KR: Randy, you have to admit, you had this need to appear more important than you really were. I must have heard Julie say “I’m not your damn secretary” a thousand times. Once, when she heard you tell someone, “If I’m not here, just leave a message with my secretary, Julie,” I had to protect you from bodily harm.

JAP: Has Mad Men taught you nothing?

RKJ:  Clearly, Gen Y doesn’t seem to have the market cornered on self-absorbed office behavior: Generation Jones was known to misstep occasionally too.

JAP:  And now you’re naming our generation after yourself?

KR: (whispers) Julie, we really are referred to as “Generation Jones.”

Pause

JAP:  Never mind.

RKJ:  Karen, as my first real boss, do you remember your first impression of me?

KR:  You could talk a blue streak and you made me laugh. I had been interviewing a ton of applicants and I was relieved to have finally found someone who was clean and had nice teeth.

RKJ:  Do you remember anything that concerned you in hiring me?

KR: Your cheesy 80’s moustache.

RKJ:  If you recall, my major work experience, at the time, was performing singing telegrams in Columbia, Missouri.

KR: Yes, but I was glad you had something to fall back on in case sales didn’t work out.

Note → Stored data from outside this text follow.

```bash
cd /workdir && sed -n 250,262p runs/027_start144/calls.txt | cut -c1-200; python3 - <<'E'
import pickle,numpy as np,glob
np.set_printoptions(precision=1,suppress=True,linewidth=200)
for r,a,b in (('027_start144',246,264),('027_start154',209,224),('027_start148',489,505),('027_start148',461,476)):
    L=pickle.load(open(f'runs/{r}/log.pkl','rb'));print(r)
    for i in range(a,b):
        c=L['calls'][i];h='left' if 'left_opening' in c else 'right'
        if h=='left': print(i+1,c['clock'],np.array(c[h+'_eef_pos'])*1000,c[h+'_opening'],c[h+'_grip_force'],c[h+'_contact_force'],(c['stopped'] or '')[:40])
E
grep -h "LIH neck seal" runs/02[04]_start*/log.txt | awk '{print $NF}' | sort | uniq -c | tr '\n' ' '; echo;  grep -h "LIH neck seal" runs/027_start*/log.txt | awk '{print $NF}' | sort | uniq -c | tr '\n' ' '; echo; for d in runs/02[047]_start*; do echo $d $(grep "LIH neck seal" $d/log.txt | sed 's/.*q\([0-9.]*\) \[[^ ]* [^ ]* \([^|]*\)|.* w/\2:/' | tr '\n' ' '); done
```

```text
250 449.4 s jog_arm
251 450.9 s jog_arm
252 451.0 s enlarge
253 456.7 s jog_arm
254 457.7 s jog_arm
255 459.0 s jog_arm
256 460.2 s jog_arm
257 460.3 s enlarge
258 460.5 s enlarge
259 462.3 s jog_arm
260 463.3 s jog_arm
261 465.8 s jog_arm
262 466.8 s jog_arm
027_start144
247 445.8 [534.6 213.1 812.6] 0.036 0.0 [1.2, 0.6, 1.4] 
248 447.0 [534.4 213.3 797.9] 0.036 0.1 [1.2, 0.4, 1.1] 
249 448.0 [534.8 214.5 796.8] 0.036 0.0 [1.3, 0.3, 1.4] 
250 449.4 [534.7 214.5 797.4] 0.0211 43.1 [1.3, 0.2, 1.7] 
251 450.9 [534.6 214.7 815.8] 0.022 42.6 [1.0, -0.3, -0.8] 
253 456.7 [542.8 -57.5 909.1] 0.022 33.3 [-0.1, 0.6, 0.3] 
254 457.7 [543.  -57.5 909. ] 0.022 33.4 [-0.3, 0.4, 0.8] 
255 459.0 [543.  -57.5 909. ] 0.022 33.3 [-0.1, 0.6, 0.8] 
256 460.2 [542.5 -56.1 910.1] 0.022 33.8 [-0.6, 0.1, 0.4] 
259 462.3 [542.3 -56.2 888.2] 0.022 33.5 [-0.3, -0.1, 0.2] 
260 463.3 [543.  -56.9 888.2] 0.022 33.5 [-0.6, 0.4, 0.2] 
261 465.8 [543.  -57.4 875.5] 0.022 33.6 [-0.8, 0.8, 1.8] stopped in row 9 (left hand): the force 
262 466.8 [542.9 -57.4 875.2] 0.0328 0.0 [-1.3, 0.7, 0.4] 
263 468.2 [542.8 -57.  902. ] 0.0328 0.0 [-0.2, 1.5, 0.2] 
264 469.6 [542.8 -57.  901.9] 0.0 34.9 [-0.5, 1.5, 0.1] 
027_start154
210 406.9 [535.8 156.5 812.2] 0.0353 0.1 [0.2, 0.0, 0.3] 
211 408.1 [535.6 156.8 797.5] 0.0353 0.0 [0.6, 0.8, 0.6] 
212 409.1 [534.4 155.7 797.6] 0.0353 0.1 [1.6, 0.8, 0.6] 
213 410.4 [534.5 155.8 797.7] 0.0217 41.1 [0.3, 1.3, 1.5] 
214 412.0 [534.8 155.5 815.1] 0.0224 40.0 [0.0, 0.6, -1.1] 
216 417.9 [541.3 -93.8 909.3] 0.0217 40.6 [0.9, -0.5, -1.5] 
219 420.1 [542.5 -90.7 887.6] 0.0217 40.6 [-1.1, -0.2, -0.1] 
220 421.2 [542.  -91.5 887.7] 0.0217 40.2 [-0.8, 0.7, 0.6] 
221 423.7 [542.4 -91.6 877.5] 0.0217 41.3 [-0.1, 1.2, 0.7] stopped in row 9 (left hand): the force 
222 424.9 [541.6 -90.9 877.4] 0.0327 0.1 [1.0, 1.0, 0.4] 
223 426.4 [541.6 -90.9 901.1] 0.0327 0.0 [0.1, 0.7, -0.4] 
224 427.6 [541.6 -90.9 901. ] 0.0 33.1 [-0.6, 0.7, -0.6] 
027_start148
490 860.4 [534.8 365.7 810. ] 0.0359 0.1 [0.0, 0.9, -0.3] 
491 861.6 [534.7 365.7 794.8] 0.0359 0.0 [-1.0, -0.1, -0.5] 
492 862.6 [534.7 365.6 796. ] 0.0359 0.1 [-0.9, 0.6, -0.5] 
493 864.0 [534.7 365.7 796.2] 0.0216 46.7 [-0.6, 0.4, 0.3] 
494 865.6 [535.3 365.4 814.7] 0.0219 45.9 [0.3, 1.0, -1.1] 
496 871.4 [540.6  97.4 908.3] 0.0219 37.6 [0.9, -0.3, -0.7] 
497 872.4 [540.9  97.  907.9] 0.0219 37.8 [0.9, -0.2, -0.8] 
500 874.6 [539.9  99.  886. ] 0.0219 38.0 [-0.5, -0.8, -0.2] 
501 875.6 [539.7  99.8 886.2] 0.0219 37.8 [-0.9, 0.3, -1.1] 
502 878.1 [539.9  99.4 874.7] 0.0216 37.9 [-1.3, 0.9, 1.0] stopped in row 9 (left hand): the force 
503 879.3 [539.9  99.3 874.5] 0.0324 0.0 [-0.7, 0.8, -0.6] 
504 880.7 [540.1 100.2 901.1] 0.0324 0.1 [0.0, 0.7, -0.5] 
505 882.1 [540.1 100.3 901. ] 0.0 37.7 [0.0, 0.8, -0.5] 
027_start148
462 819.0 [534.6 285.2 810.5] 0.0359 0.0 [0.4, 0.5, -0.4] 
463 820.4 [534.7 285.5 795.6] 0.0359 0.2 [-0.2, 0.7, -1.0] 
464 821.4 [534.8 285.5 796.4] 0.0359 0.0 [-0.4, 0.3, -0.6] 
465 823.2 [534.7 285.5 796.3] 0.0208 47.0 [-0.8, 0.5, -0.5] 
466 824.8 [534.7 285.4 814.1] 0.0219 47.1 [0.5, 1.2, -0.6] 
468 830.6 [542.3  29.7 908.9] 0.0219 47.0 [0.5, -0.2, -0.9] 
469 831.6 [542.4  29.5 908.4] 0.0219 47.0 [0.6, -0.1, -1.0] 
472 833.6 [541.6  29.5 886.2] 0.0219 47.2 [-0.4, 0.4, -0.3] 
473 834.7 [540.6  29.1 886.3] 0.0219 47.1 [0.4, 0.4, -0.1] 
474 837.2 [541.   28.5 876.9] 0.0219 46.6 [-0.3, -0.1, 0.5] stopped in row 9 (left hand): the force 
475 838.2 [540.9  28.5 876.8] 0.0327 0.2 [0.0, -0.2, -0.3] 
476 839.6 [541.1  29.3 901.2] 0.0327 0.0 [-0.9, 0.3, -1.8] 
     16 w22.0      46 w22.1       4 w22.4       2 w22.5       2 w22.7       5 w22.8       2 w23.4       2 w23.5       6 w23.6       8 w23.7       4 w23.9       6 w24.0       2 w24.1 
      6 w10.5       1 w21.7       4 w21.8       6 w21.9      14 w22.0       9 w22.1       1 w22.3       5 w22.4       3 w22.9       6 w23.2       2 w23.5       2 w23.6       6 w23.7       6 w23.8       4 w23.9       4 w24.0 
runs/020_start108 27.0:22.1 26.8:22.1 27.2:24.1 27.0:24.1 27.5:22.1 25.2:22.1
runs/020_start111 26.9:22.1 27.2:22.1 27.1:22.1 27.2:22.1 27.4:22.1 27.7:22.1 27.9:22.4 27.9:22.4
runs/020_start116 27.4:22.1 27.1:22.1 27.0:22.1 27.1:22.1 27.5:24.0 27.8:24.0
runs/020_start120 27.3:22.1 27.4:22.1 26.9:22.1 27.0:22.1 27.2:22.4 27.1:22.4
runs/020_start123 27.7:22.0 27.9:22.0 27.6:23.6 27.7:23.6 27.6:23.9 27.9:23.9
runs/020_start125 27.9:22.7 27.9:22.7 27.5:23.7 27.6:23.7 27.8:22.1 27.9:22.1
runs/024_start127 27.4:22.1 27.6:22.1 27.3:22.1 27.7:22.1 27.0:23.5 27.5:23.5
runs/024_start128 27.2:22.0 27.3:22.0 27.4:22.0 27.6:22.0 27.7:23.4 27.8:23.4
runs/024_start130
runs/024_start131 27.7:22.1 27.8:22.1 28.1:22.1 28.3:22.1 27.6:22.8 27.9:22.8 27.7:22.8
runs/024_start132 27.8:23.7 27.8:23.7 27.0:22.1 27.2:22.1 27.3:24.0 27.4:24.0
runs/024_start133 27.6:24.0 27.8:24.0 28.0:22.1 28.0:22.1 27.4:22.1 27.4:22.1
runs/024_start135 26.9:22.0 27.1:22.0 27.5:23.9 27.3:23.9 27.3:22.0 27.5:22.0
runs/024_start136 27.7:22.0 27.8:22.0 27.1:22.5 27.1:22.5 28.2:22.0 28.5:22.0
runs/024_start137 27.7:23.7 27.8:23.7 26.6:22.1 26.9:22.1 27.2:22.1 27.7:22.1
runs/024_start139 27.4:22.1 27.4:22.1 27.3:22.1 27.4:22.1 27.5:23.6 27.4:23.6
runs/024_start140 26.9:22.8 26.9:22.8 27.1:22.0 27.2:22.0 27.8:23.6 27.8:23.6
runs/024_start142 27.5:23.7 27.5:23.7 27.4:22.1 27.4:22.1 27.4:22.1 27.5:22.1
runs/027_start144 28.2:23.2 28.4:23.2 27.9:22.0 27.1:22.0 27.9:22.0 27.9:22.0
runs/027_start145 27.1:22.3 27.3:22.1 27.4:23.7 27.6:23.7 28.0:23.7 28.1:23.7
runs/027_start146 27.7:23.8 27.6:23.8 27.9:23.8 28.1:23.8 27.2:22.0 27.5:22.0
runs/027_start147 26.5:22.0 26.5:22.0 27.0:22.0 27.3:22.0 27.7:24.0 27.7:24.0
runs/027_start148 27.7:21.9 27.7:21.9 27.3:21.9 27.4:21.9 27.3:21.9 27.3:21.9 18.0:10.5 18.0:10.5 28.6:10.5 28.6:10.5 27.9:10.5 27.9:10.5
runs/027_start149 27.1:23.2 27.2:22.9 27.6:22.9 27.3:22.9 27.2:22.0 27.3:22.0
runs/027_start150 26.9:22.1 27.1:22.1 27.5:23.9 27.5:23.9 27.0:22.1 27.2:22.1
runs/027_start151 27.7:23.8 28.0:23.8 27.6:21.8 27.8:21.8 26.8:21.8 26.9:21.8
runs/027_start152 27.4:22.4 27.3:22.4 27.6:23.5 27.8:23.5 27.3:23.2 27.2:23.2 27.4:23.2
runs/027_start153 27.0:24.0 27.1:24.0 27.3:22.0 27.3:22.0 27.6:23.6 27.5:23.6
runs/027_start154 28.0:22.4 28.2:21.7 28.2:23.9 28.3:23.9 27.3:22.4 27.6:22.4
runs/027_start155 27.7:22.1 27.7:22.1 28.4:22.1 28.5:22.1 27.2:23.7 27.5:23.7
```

JAP:  And before you feel compelled to share the story again, we still remember that you did a singing telegram in college for Pat Benatar.

Pause

RKJ: Karen, though working for you was my first “real job,” how would you rate my maturity level in a business setting?

KR:  In the beginning, our office was quite small – you, me and Julie. It was evident early on that you weren’t the Alpha but constantly seeking attention from anyone who would give it to you.

RKJ:  Did you feel I respected you as my boss?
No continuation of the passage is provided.